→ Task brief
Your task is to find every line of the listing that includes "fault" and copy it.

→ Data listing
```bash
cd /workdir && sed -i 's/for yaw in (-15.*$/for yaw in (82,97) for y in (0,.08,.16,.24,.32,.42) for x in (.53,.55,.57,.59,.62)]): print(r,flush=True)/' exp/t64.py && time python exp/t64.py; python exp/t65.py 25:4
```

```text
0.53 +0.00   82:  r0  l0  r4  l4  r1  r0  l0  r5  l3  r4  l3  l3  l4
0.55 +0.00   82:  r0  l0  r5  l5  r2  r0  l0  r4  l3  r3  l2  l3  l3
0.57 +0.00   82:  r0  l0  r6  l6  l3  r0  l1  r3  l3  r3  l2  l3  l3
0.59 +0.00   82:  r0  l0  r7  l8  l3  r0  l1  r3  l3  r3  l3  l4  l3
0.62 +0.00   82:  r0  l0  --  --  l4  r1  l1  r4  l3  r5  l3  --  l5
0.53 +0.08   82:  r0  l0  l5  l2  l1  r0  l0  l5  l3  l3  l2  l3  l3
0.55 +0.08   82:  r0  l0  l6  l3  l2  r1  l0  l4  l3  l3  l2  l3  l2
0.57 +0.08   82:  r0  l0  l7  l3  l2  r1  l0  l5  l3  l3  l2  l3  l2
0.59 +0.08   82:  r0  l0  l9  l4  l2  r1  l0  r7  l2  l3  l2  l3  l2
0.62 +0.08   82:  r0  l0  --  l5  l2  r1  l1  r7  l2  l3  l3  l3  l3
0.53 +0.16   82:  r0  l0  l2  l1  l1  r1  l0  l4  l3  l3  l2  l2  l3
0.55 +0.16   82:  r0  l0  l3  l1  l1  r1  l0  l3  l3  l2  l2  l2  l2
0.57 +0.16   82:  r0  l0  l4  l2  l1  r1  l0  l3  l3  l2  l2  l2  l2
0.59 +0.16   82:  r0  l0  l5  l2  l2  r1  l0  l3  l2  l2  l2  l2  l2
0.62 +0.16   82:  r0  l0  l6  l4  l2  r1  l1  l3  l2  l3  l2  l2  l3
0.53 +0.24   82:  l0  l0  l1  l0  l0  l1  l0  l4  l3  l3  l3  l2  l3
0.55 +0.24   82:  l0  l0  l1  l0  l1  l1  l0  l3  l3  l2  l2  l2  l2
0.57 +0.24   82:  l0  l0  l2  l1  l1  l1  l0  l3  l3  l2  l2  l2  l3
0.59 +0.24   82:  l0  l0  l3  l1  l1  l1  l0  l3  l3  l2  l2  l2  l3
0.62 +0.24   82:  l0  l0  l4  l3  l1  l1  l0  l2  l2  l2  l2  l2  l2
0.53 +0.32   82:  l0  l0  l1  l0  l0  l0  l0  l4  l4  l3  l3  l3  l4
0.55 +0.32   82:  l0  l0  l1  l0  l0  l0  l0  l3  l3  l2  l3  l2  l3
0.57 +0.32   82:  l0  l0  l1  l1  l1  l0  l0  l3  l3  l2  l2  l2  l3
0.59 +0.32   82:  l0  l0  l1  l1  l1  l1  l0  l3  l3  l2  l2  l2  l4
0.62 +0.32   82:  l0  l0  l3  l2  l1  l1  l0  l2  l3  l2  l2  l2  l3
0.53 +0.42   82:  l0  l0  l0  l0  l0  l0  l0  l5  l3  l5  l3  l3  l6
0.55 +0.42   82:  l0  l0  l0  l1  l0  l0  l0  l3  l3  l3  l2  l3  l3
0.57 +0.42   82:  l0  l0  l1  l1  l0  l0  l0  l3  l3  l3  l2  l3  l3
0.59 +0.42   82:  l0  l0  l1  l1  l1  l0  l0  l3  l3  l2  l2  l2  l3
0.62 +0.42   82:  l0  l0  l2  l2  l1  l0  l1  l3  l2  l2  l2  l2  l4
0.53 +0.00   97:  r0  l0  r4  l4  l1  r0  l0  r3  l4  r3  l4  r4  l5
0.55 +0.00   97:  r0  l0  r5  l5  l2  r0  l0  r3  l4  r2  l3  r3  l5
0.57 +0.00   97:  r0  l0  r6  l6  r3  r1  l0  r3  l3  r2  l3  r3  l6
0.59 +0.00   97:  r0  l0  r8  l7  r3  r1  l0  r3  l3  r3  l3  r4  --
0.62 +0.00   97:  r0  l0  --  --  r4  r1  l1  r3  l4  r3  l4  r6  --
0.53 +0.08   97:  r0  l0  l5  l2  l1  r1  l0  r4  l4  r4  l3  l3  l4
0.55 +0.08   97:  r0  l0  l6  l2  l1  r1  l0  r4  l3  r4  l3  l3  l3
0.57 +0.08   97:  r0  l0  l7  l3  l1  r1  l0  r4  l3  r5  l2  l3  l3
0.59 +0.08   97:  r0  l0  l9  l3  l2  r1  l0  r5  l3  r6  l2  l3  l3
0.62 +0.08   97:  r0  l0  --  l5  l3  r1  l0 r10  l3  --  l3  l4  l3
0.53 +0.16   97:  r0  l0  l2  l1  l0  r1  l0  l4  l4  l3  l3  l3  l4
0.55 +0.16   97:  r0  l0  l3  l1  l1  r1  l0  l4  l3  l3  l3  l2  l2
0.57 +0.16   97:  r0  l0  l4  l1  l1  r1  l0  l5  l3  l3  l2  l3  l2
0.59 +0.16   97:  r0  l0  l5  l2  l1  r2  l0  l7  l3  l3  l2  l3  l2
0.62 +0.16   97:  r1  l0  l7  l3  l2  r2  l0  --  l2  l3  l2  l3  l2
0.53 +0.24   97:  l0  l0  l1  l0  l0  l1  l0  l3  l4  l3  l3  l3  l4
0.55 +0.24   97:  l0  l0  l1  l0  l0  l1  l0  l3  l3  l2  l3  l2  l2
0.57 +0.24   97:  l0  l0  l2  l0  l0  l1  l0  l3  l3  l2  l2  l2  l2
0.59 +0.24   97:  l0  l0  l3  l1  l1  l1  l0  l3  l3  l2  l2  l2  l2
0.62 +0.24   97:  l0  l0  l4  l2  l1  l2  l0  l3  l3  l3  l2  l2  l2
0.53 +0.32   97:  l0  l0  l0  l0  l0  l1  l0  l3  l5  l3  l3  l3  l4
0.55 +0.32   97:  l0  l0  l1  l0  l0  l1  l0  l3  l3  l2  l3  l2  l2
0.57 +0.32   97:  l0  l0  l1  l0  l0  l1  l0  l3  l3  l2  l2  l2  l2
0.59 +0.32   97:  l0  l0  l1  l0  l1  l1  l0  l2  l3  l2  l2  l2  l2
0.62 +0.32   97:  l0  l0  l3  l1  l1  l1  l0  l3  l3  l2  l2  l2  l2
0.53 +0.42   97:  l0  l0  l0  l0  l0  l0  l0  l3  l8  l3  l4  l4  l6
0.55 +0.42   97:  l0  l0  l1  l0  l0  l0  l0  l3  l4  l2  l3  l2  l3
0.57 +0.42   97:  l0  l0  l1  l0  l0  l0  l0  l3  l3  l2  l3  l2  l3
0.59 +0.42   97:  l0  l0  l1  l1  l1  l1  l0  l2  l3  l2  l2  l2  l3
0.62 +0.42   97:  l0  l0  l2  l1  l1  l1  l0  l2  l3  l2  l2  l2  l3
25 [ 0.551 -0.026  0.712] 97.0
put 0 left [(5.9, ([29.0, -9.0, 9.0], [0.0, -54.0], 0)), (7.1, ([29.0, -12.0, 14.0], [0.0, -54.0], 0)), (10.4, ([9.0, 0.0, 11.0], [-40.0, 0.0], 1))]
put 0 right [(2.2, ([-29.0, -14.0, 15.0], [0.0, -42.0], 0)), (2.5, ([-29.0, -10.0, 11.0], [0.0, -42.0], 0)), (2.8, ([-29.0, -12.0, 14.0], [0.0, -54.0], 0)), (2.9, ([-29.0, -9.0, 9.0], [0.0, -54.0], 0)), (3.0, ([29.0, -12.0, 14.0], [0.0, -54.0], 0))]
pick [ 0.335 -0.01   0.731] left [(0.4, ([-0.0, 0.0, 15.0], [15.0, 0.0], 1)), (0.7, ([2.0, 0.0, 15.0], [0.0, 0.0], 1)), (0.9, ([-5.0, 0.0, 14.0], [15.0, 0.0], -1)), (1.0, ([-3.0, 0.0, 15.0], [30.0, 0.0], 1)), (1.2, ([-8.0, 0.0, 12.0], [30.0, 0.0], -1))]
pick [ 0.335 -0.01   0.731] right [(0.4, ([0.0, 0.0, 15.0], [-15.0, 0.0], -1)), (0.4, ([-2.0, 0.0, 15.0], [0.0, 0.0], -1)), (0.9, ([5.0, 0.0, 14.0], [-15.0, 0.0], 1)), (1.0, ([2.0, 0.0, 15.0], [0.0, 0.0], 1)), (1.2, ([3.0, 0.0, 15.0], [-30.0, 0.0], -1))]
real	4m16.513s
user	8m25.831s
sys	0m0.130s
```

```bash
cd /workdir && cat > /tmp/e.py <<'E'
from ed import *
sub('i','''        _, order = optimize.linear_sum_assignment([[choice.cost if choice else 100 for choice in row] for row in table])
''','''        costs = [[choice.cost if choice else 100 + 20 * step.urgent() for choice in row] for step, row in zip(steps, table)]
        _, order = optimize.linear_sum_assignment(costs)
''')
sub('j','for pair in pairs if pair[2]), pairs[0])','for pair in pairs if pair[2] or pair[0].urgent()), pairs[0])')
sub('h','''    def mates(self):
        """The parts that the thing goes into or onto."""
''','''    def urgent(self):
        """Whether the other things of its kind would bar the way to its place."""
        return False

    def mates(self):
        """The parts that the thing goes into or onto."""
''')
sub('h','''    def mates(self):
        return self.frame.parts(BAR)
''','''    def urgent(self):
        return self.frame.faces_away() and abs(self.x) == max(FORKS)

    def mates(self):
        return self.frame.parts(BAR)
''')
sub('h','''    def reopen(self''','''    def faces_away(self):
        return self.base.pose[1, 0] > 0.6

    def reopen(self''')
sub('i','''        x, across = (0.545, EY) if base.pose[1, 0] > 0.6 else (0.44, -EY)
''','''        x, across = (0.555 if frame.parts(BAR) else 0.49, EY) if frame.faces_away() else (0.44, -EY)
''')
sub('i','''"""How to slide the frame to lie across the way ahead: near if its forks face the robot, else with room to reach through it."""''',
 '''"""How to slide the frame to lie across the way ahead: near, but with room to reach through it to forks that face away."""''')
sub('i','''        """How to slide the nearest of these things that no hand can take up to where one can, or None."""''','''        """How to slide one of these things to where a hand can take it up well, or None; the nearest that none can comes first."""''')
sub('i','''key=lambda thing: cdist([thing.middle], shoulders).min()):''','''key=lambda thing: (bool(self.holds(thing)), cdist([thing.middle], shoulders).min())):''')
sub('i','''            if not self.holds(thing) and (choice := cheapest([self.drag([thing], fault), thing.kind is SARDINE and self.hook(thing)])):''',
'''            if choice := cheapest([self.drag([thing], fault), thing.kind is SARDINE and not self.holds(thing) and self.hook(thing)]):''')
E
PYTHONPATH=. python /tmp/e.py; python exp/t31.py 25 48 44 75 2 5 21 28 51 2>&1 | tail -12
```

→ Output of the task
sub('i','''            if not self.holds(thing) and (choice := cheapest([self.drag([thing], fault), thing.kind is SARDINE and self.hook(thing)])):''',
'''            if choice := cheapest([self.drag([thing], fault), thing.kind is SARDINE and not self.holds(thing) and self.hook(thing)]):''')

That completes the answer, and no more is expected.